Belarus: Doch keine Wende zum Westen

Weißrusslands Präsident Alexander Lukaschenko zielt (Foto: dpa)

Unmittelbar vor dem Treffen mit seinem russischen Amtskollegen Dmitri Medwedew am heutigen Donnerstag (27. August 2009) stritt der weißrussische Präsident Alexander Lukaschenko seine Wendung nach Westen vehement ab. Dies berichtet die russische Nachrichtenagentur RiaNowosti. Berichte über seinen Kurswechsel seien „abscheulich“.

„Russlands politische Elite hat absolut keine Ahnung, was in Weißrussland geschieht. In schlechten Zeitungen mit bezahlten Artikeln liest man, Weißrussland gehe nach Westen… Fragt lieber mich, wohin wir gehen“, empörte sich Lukaschenko, den Medwedew heute in Sotschi empfangen wird.

Milliardengeschäfte mit Europa

Aktive Kontakte zwischen Minsk und dem Westen seien darauf zurückzuführen, dass Weißrussland zur Zeit milliardenschwere Handelsverträge mit Europa habe: „Auf diese Weise sichere ich in der Außenpolitik unsere wirtschaftlichen Interessen.“

Weißrussland sei aber auch Russlands einziger treuer Verbündeter: „Ein strategischer Verbündeter in strategischer Richtung. Das war immer so“, wird Lukaschenko zitiert.
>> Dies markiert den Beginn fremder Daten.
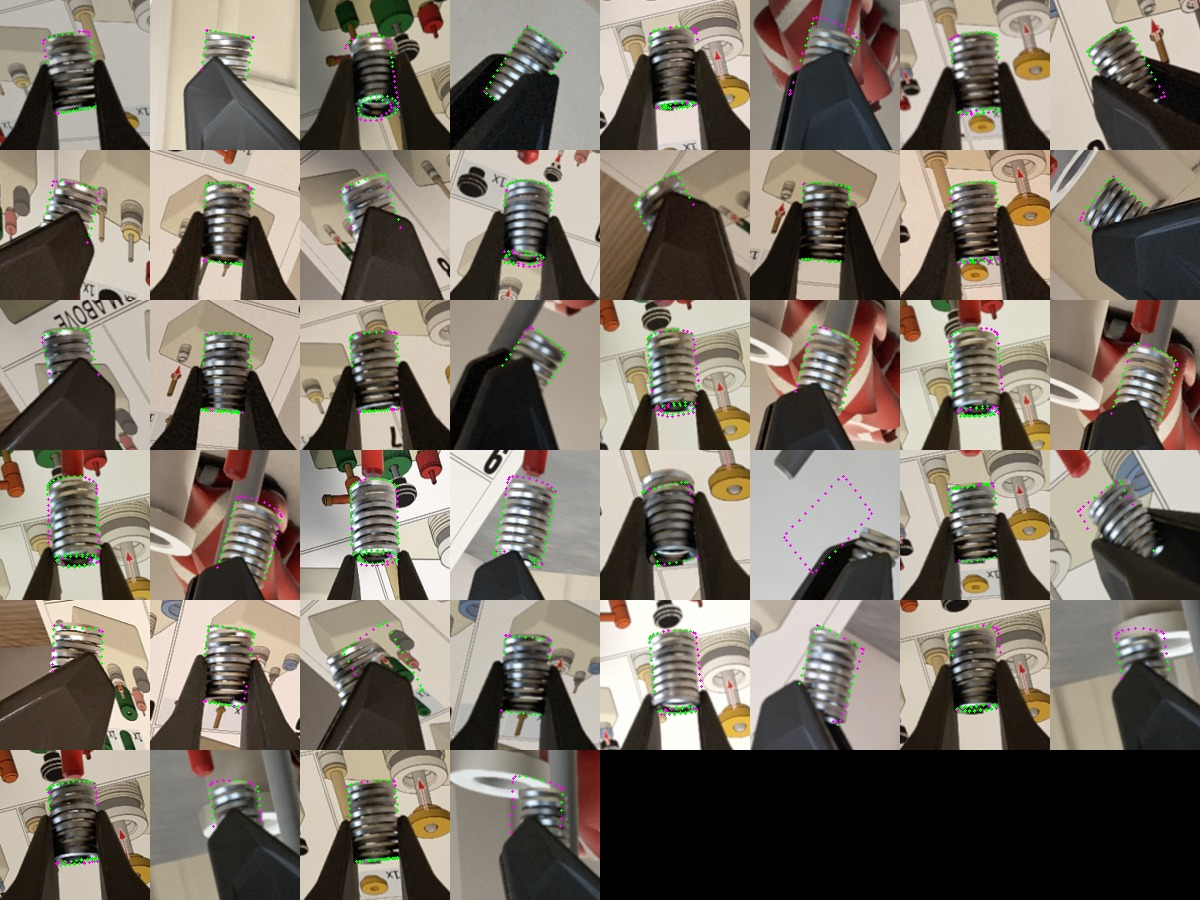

In jüngster Vergangenheit war es immer wieder zu Spannungen zwischen Moskau und Minsk gekommen. Nach dem „Milchkrieg“ – Russland hatte die Einfuhr vieler weißrussischer Milchprodukte verboten – boykottierte Lukaschenko im Juni das Gipfeltreffen des postsowjetischen Bündnisses OVKS (Organisation des Vertrags über kollektive Sicherheit) in Moskau und weigerte sich, das Abkommen über die Aufstellung einer gemeinsamen Eingreiftruppe zu unterschreiben.

EU gab Belarus eine Chance

Die Europäische Union hatte Ende 2008 die Sanktionen gegen Weißrussland gelockert und ein Einreiseverbot für den weißrussischen Präsidenten und weitere Politiker zunächst aufgehoben. Die EU war bereit, die Isolation des autoritär regierten Landes aufzubrechen und ihm eine Chance zu geben.

Damit reagierte die EU auf die Freilassung von politisch Gefangenen im August 2008 sowie auf die Bereitschaft Belarus‘, Beobachter der Organisation für Sicherheit und Zusammenarbeit in Europa (OSZE) einreisen zu lassen. Außerdem hatte Lukaschenko trotz massivem Druck aus Moskau die Provinzen Südossetien und Abchasien nicht als eigenständige Staaten anerkannt. Daher unterstützte sogar die US-Regierung den Annäherungskurs der EU.

Georgien über Gaspipeline empört

Die Einweihung der neuen Gaspipeline von Russland nach Südossetien ein Jahr nach dem Kaukasus-Krieg provozierte indessen Georgien. Georgien betrachtet Südossetien und Abchasien nach wie vor als eigenes Territorium, wogegen Russland seit einem Jahr die beiden Regionen als unabhängige Staaten ansieht – und damit weltweit allein ist, von Nikaragua abgesehen.

Das georgische Außenministerium äußerte einen „entschiedenen Protest“ gegen die Pipeline, die gegen „allgemein anerkannte Völkerrechtsnormen verstößt“, und warf Russland erneut vor, die Souveränität und Gesetze Georgiens zu verletzen.

Die neue Gaspipeline, die am 26. August eher symbolisch in Betrieb genommen wurde, liefert russisches Gas nach Südossetien. Sie verläuft über das kaukasische Hochgebirge in mehr als 3.100 Meter Höhe.